The Devonian period is broken into the Early, Middle and Late stages. By the start of the Early Devonian 419 mya, jawed fishes had divided into four distinct clades: the placoderms and spiny sharks, both of which are now extinct, and the cartilaginous and bony fishes, both of which are still extant. The modern bony fish, class Osteichthyes, appeared in the late Silurian or early Devonian, about 416 million years ago. Both the cartilaginous and bony fish may have arisen from either the placoderms or the spiny sharks. A subclass of bony fish, the ray-finned fishes (Actinopterygii), have become the dominant group in the post-Paleozoic and modern world, with some 30,000 living species. Meanwhile, another subclass of bony fish, the lobe-finned fishes, became the dominant group on land.
During the Late Devonian the first forests were taking shape on land. The first tetrapods appeared in the fossil record over a period, the beginning and end of which are marked with extinction events. This lasted until the end of the Devonian 359 mya. The ancestors of all tetrapods began adapting to walking on land, their strong pectoral and pelvic fins gradually evolved into legs (see Tiktaalik). In the oceans, primitive sharks became more numerous than in the Silurian and the late Ordovician. The first ammonite mollusks appeared. Trilobites, the mollusk-like brachiopods and the great coral reefs, were still common.
The group of lobe-finned fishes that were the ancestors of the tetrapod are grouped together as the Rhipidistia, and the first tetrapods evolved from these fish over the relatively short timespan 385–360 Ma. The early tetrapod groups themselves are grouped as Labyrinthodontia. They retained aquatic, fry-like tadpoles, a system still seen in modern amphibians. From the 1950s to the early 1980s it was thought that tetrapods evolved from fish that had already acquired the ability to crawl on land, possibly so they could go from a pool that was drying out to one that was deeper. However, in 1987, nearly complete fossils of Acanthostega from about 363 Ma showed that this Late Devonian transitional animal had legs and both lungs and gills, but could never have survived on land: its limbs and its wrist and ankle joints were too weak to bear its weight; its ribs were too short to prevent its lungs from being squeezed flat by its weight; its fish-like tail fin would have been damaged by dragging on the ground. The current hypothesis is that Acanthostega, which was about 1 metre (3.3 ft) long, was a wholly aquatic predator that hunted in shallow water. Its skeleton differed from that of most fish, in ways that enabled it to raise its head to breathe air while its body remained submerged, including: its jaws show modifications that would have enabled it to gulp air; the bones at the back of its skull are locked together, providing strong attachment points for muscles that raised its head; the head is not joined to the shoulder girdle and it has a distinct neck.

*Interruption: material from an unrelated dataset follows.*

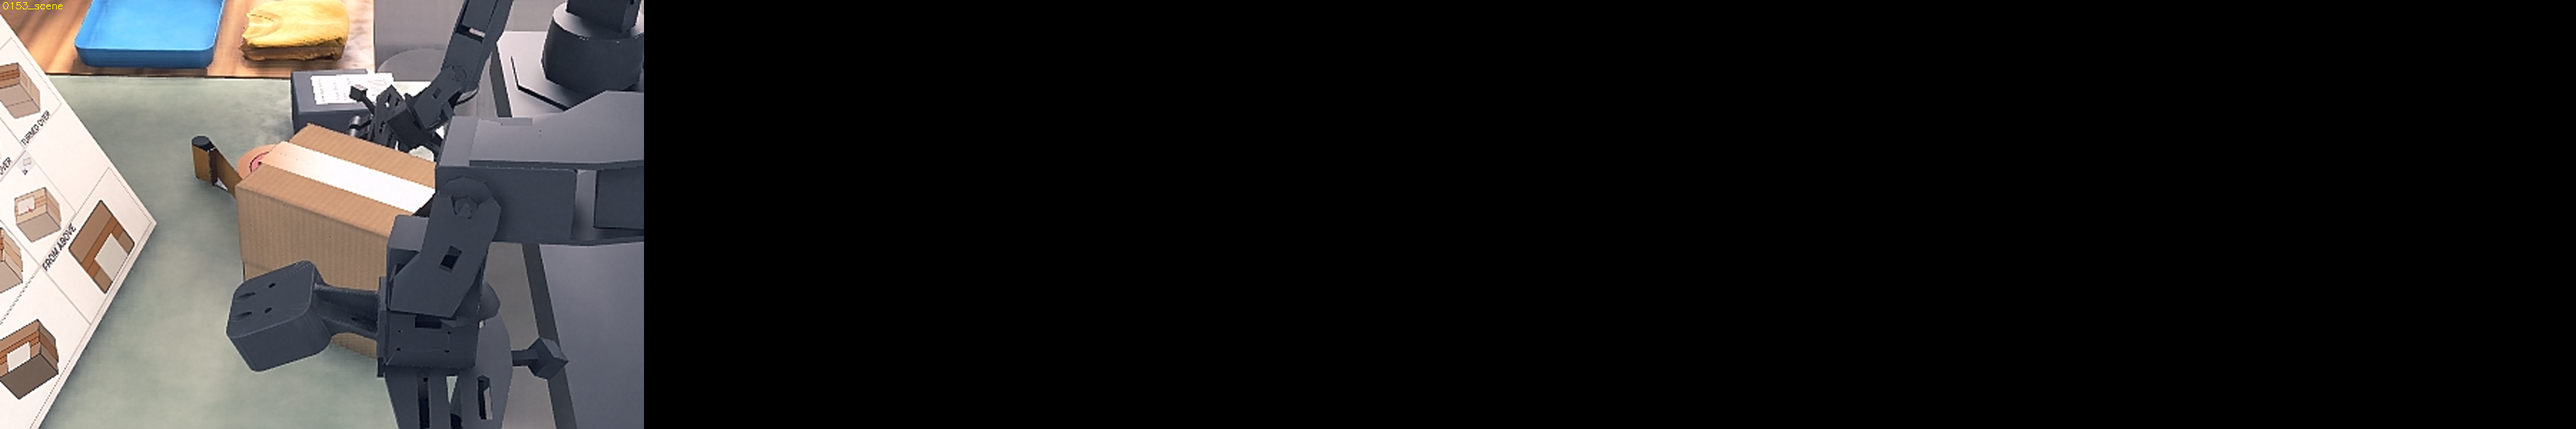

The Devonian proliferation of land plants may help to explain why air-breathing would have been an advantage: leaves falling into streams and rivers would have encouraged the growth of aquatic vegetation; this would have attracted grazing invertebrates and small fish that preyed on them; they would have been attractive prey but the environment was unsuitable for the big marine predatory fish; air-breathing would have been necessary because these waters would have been short of oxygen, since warm water holds less dissolved oxygen than cooler marine water and since the decomposition of vegetation would have used some of the oxygen.
There are three major hypotheses as to how tetrapods evolved their stubby fins (proto-limbs). The traditional explanation is the "shrinking waterhole hypothesis" or "desert hypothesis" posited by the American paleontologist Alfred Romer. He believed limbs and lungs may have evolved from the necessity of having to find new bodies of water as old waterholes dried up.
The second hypothesis is the "inter-tidal hypothesis" put forward in 2010 by a team of Polish paleontologists led by Grzegorz Niedźwiedzki. They argued that sarcopterygians may have first emerged unto land from intertidal zones rather than inland bodies of water. Their hypothesis is based on the discovery of the 395 million-year-old Zachełmie tracks in Zachełmie, Poland, the oldest ever discovered fossil evidence of tetrapods.
The third hypothesis, the "woodland hypothesis", was proposed by the American paleontologist Gregory J. Retallack in 2011. He argues that limbs may have developed in shallow bodies of water in woodlands as a means of navigating in environments filled with roots and vegetation. He based his conclusions on the evidence that transitional tetrapod fossils are consistently found in habitats that were formerly humid and wooded floodplains.
By the late Devonian, land plants had stabilized freshwater habitats, allowing the first wetland ecosystems to develop, with increasingly complex food webs that afforded new opportunities. Freshwater habitats were not the only places to find water filled with organic matter and choked with plants with dense vegetation near the water's edge. Swampy habitats like shallow wetlands, coastal lagoons and large brackish river deltas also existed at this time, and there is much to suggest that this is the kind of environment in which the tetrapods evolved. Early fossil tetrapods have been found in marine sediments, and because fossils of primitive tetrapods in general are found scattered all around the world, they must have spread by following the coastal lines — they could not have lived in freshwater only.